Pesquisa:
NOTÍCIAS
17/09/2020 - A nova enganação
Chegou o tempo do autoritarismo líquido.

Capaz de misturar momentos de exceção debaixo de uma aparência democrática, chegou o tempo do autoritarismo líquido, ensina Pedro Serrano  

Pedro Serrano tem o poder de pôr ordem nas minhas ideias. Trata-se de um verdadeiro professor, mais do que isso, de um pensador do Direito e todas as suas implicações, a começar pela política. Tenho um claro entendimento desta situação desde o tempo, não muito longínquo, de um debate que se deu já depois do golpe contra o governo petista em Salvador da Bahia, do qual ambos participávamos. E foi então que Serrano abriu minha cabeça para me levar a entender o que de fato estava acontecendo. Vivíamos um regime de exceção e ele teve a generosidade de explicar como e por quê. Era o tempo que se seguiu ao impeachment de Dilma Rousseff, no início de um processo que a rigor começa com o nascimento de um trágico enredo chamado Lava Jato.

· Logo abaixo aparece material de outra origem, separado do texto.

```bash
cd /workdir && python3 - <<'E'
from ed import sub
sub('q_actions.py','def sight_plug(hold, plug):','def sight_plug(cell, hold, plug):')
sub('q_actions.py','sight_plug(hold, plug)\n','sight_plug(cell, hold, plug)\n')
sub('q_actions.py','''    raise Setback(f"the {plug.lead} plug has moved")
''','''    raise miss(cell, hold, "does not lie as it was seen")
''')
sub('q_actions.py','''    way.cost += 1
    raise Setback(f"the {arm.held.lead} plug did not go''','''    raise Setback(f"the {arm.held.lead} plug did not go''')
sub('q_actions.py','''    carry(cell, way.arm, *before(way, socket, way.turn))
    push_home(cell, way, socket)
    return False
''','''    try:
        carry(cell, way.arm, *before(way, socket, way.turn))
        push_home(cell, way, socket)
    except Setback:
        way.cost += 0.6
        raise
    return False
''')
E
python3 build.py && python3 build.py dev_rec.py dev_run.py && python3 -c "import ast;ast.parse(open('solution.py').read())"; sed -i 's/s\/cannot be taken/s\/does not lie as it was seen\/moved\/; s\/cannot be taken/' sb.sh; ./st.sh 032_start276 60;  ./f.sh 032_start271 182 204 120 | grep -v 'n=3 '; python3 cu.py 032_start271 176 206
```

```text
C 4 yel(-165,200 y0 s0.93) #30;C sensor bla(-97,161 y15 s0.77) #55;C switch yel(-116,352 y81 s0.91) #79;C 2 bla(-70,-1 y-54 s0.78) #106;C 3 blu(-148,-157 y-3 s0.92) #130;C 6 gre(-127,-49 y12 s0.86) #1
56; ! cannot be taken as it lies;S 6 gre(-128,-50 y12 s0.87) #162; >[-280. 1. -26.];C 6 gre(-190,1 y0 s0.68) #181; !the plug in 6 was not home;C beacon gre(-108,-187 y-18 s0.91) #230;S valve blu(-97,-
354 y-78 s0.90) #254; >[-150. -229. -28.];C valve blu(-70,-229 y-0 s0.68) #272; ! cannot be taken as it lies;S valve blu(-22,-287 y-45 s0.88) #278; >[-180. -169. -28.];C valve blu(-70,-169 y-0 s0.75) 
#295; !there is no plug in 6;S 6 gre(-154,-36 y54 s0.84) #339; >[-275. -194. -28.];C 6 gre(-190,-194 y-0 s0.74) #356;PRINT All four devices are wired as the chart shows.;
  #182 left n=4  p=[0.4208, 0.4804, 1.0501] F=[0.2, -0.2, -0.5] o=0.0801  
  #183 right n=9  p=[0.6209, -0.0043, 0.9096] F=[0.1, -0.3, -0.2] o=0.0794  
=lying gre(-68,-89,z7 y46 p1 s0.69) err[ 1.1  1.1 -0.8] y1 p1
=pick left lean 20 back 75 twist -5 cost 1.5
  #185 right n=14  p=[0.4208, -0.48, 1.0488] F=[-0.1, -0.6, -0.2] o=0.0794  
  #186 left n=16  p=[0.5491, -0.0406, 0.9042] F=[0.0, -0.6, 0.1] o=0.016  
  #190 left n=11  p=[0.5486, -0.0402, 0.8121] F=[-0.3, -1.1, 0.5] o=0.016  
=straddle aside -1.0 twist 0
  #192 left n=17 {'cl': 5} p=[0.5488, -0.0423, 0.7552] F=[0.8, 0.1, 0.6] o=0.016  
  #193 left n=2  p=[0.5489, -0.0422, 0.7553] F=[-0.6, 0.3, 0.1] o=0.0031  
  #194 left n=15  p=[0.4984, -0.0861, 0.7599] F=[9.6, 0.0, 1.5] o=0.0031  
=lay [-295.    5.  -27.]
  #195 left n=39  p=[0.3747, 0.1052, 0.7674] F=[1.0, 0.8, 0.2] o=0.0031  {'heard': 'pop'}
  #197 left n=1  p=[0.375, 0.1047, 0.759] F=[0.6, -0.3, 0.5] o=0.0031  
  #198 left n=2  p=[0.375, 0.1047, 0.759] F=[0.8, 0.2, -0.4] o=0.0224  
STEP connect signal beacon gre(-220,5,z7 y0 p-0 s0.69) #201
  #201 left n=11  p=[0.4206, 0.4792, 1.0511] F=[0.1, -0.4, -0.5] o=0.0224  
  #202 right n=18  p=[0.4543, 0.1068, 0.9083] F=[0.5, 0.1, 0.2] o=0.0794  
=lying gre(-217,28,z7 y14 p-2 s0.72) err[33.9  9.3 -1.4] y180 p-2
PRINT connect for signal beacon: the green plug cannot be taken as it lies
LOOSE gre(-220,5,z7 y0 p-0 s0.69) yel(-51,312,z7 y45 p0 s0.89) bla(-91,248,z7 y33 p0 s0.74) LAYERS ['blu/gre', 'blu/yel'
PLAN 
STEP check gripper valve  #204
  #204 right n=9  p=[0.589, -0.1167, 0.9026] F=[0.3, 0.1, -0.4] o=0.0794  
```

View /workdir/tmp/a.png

Desde então, cultivo uma grande admiração por Pedro Serrano, felizmente disposto a ministrar suas aulas na coluna de Carta Capital. Se não me engano, naquele dia havia uma plateia numerosa diante de nós, e na primeira fileira sentava-se Jaques Wagner, que ocupara a chefia da Casa Civil da presidenta impedida. Desta vez, o professor expande a sua aula: a conjuntura ganhou uma dimensão maior e mais complexa do que a apresentada há alguns anos. Algo, de todo modo, surge com nitidez, e entre outras coisas o fato de que meu pai também ficaria enlevado com a fala esclarecedora de Pedro Serrano.

Meu pai era um liberal da velha-guarda, a seu modo filho da Revolução Francesa, quando esta tendência ideológica representava uma desassombrada resistência ao fascismo. Ele acabou preso pela intervenção de meia dúzia de esbirros armados até os dentes. Nem por isso deixou de se entregar depois de borrifar sobre o rosto de barba bem escanhoada um perfume à base de citronela. Pois hoje o professor Serrano enxerga uma única, insubstituível saída do trágico momento em que precipitamos. Uma união em torno dos ideais da igualdade, da liberdade dos valores humanistas que ainda são cultivados, aqui e acolá, em lugares por isso privilegiados.

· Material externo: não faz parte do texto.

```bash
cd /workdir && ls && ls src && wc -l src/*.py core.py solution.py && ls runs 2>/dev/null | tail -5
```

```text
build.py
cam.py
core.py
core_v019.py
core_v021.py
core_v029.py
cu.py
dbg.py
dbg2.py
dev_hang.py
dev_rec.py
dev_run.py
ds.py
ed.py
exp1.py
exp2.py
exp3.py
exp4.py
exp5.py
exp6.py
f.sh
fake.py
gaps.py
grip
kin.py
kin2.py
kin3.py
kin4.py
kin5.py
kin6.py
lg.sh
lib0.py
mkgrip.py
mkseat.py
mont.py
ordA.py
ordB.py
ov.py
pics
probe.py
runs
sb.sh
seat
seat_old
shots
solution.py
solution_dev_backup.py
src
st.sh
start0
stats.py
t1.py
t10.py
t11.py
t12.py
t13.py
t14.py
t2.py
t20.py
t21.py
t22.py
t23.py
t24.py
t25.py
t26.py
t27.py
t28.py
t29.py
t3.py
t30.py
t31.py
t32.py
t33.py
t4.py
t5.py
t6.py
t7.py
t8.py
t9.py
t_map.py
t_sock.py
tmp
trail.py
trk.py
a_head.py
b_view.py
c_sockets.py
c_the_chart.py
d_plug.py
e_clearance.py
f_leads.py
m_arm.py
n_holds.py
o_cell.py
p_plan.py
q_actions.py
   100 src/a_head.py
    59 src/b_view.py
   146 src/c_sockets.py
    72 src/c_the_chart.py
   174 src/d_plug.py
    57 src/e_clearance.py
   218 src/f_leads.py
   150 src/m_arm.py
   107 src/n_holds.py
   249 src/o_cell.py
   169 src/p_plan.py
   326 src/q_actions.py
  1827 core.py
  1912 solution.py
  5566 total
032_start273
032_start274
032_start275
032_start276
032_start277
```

Há um momento da fala do meu amigo que, confesso, me empolga: refere-se ele a Hannah Arendt, segundo quem o direito fundamental do ser humano é o direito a ter direitos. “Direito não é tinta no papel da Constituição, direito é o sangue na calçada, sangue daqueles que morreram exatamente na conquista dos seus direitos” afirma Serrano. A referência ao sangue na calçada traz à tona as minhas crenças sobre a impossibilidade de qualquer gênero de conciliação com a Casa-Grande, a chamada conciliação das elites, porque é entre elas que se dá. Para a Casa-Grande é inconcebível qualquer entendimento com a senzala.

“A relação autoritária se restabelece mais inteligente e eficaz do que nas ditaduras do século XX, mas não menos deletéria”.

Mas o que são os direitos? Um pacto intergeracional entre os que já morreu, quem está vivo e quem vai nascer. “Eu tenho o dever de entregar o direito conquistado à próxima geração” acrescenta Serrano. Os últimos lances políticos de Bolsonaro mostram a preocupação dele em relação às eleições de 2022, ou seja, o propósito da reeleição. Para tanto o cambiante ex-capitão revisita à sua maneira medidas tomadas pelos governos petistas, no quadro de uma política assistencialista que tem evidentemente resultados positivos em um país entregue à pobreza da maioria. Assim como eu, e como tantos outros observadores da situação, enxerga com espanto a possibilidade da permanência no poder desse monumental fanático do apocalipse e do seu bolsonarismo.

“Se conceder direitos humanos, sociais, numa cultura como a nossa, que não valoriza a liberdade, corremos o risco de um longo período de um tempo ruim pela frente” é o pensamento de mestre Serrano, que eu recebo enquanto o pássaro do desespero bate asas no meu peito. E deixo o campo livre aos pensamentos do amigo professor.